Clean Eating Series: The Best Healthy Carbs to Fuel Your Lifestyle
Supplement powders, pills, and juices are overflowing on supermarket shelves, and they’re casting a shadow on a food first approach to nourishing your soul and health. Even though trendy nutrition products are in the limelight, fresh, natural, whole foods have the real star power when it comes to providing your body with all the nutrients it needs. Choosing to eat food that is both pleasurable and nourishing will help you achieve your body goals while advancing towards optimal health. Over time, you’ll develop increased awareness about how specific foods impact your body, and you’ll be able to make better choices about the food you eat and buy.
The food label, which includes the nutrition facts panel, makes it pretty simple to scope out targets. It’s easy to zoom in on the total calories, and on food groups like carbs and fats. However, it is important to look at this information with a critical lens.
Carbohydrates are not bad for you, and eliminating them from your diet or severely restricting them isn’t the key to weight loss. In fact, carbohydrates nourish us more than any other macronutrient, and we need to get most of our calories from them. When carbs are digested and broken down they are transformed into molecules of glucose, which is the body’s primary source of fuel for active cells. Whenever your body is awake and moving, it needs carbohydrates to power through the day.
Balance and moderation are the major themes in all areas of nutrition. Carbohydrates come in many different forms, and understanding which type to consume more — and less — of is what’s important.
Common sources of naturally occurring carbohydrates include fruits, vegetables, milk, grains and legumes (beans). Whole grains and dietary fiber from foods help protect against nutrition-related diseases like cardiovascular disease, obesity, and Type 2 diabetes.

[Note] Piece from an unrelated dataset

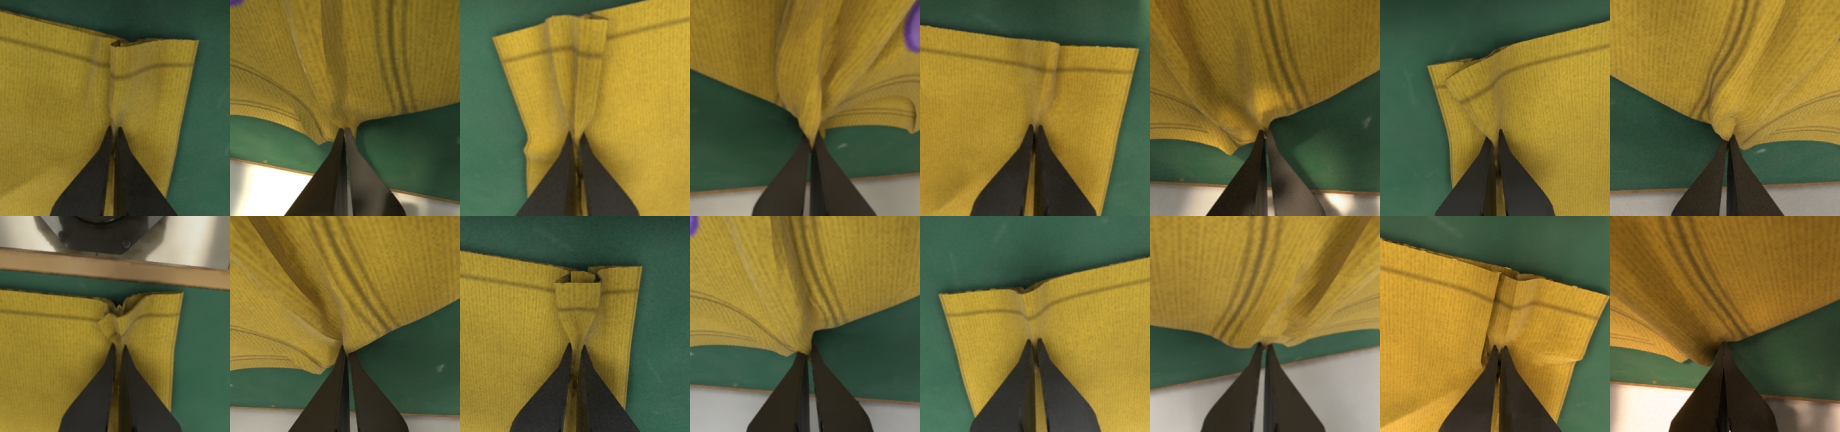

Foods high in fiber and those with resistant starch (cooked pasta) are lower on the glycemic index. The glycemic index is a way to help compare sugar content in different foods, because not all carbohydrates have the same digestibility rate. The lower a food’s glycemic index or glycemic load, the less it affects blood sugar and insulin levels. Foods made with refined grains, instead of whole grains, or with added sugars are usually higher. These include cakes, breakfast cereals, white rice, waffles, bagels, doughnuts, and sweetened beverages.
Foods that are more slowly absorbed have metabolic benefits in relation to diabetes and CVD risk. Replace high glycemic index foods with high fiber foods like whole-wheat products, quinoa, brown rice, farro, barley, and unflavored oatmeal. I know unflavored oatmeal may sound alarming, but you can hook it up on your own with fresh fruit, raw honey, almond butter, and a little reduced-fat milk. If you’re going to buy a carbohydrate at the grocery store, look for options that have three or more grams of fiber.
As you begin to explore new ways of eating, you’ll learn the best way to fuel your body. Slow down when eating a meal to tune into hunger, fullness, and the flavors you experience. Moderation and mindful eating are the key to developing a healthy relationship with food that allows you to revel in the pleasure principle.